You say that like it's a good thing! I definitely get it. I just think it's a terrible idea!With it being a product that tethers to you, it’s a whole new level of personalization that I doubt anyone can currently comprehend. This is a device that is literally on you longer than your smartphone is in your hand, do you get that at least?
From the screen of my trusty Z10 using the exceptional BlackBerry VKB.
Never said smart watches would replace smartphones, I believe we are still faraway from that sort of scenario.

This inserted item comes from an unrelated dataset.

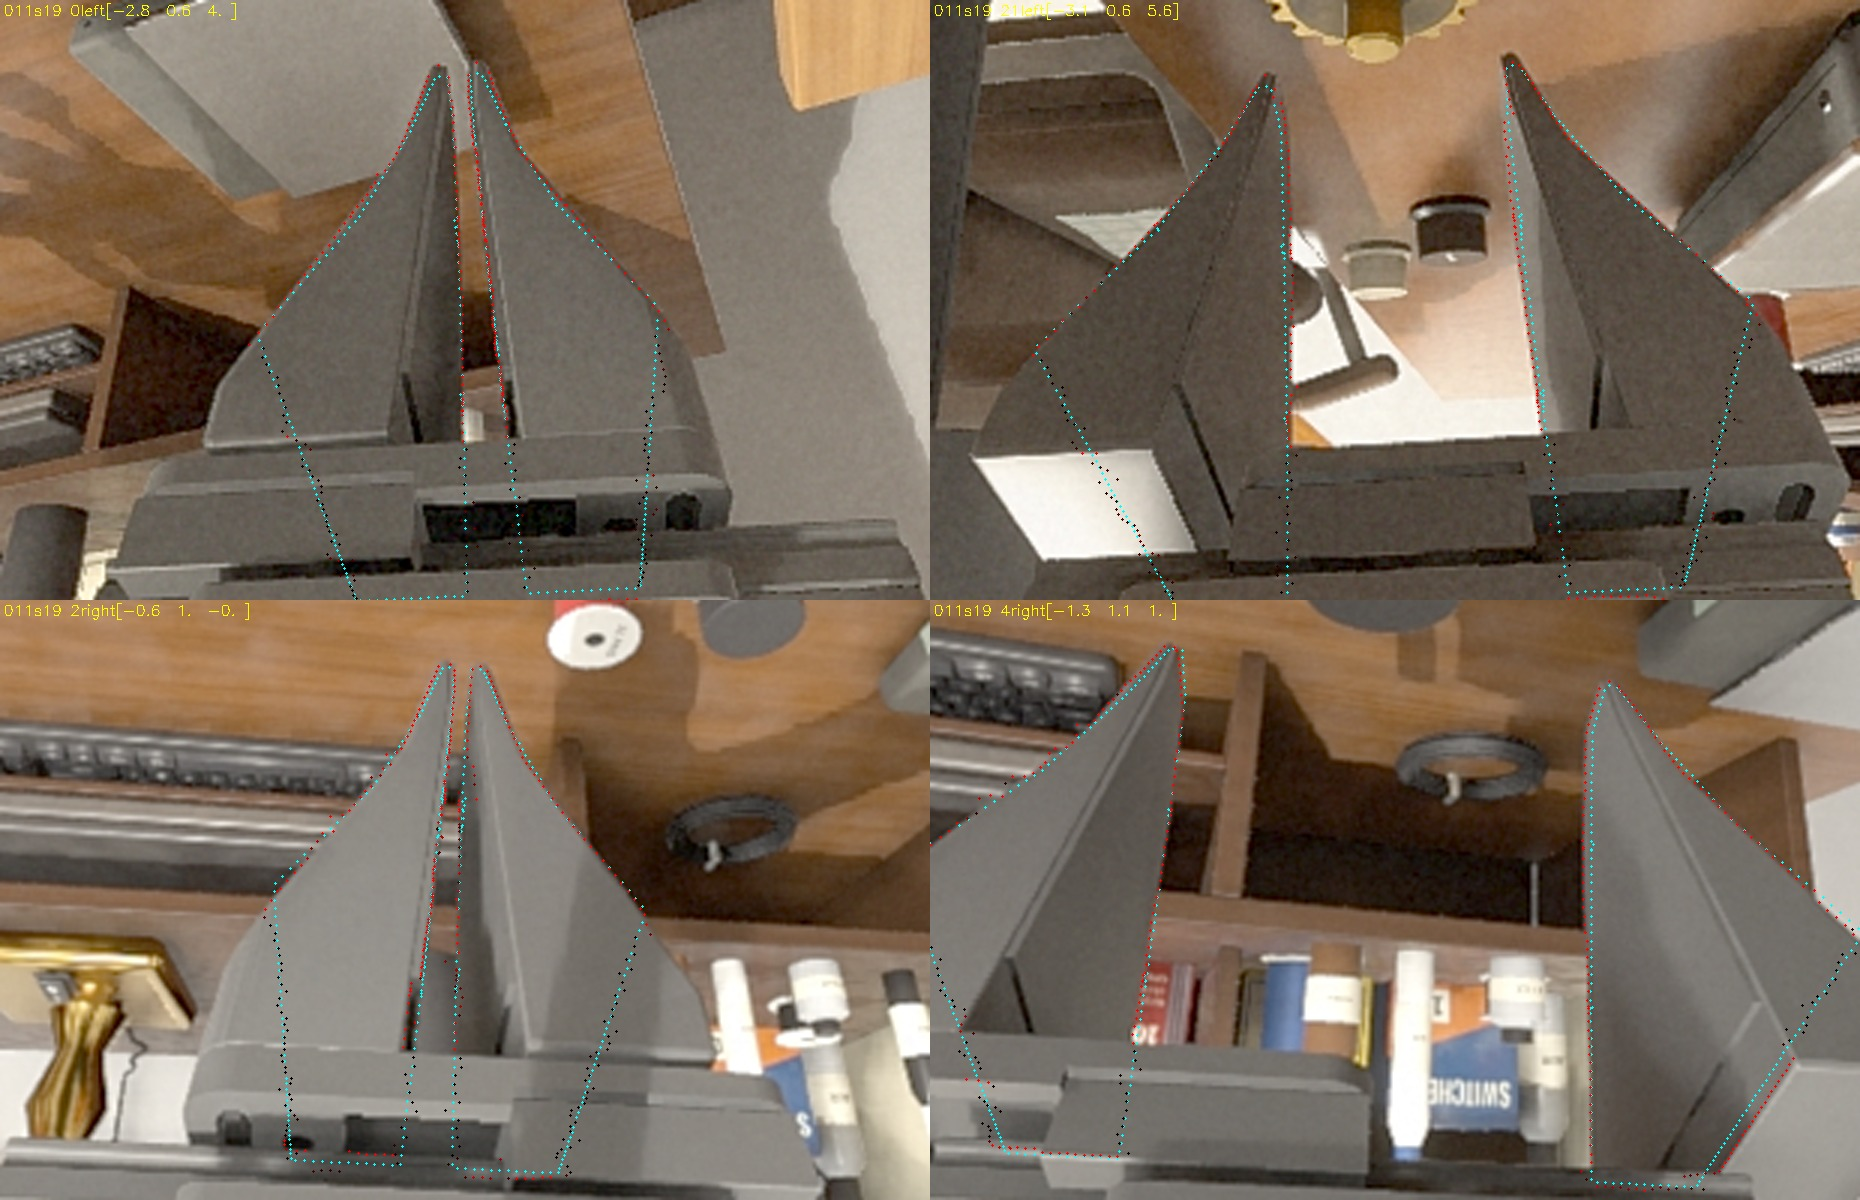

The reason I believe they could outsell smartphones however is due to the number of areas a smartwatch can be introduced vs phones, again due to the fact that a smartwatch is now the closest thing in tracking a person’s whereabouts and well-being amongst other things, this opens it up to more possibilities than we can even think of at this point in time.
I do believe it’s a great idea, of course for everything good in technology there’s the bad, and one can only hope companies take the correct measures for this, much in the same way as in smartphones. There are still people out there who actually believe their digital footprint is minimal because of the smartphone they use.
No, they chose to spend their money in the wrong places, which is called bad investments. They always had billions in cash on hand and never used it to market where they wanted to go, because they likely didn't know themselves. They wanted phones to stay dumb and dependant upon their own infrastructure and didn't position their products in the market the way they could have. To make it worse, They wasted millions trying to get Alycia Keys and other celebs to be spokespeople, but didn't have a message about their products. They, like you, blamed it on the products, the market, and everything else, except on their own failures which was lack of marketing and their own arrogance. Case in point, the only reason people buy ****ty my pillows stuffed with foam rubber fill that was invented in the 40's, is because marketing is powerful. Imagine if blackberry had tried it.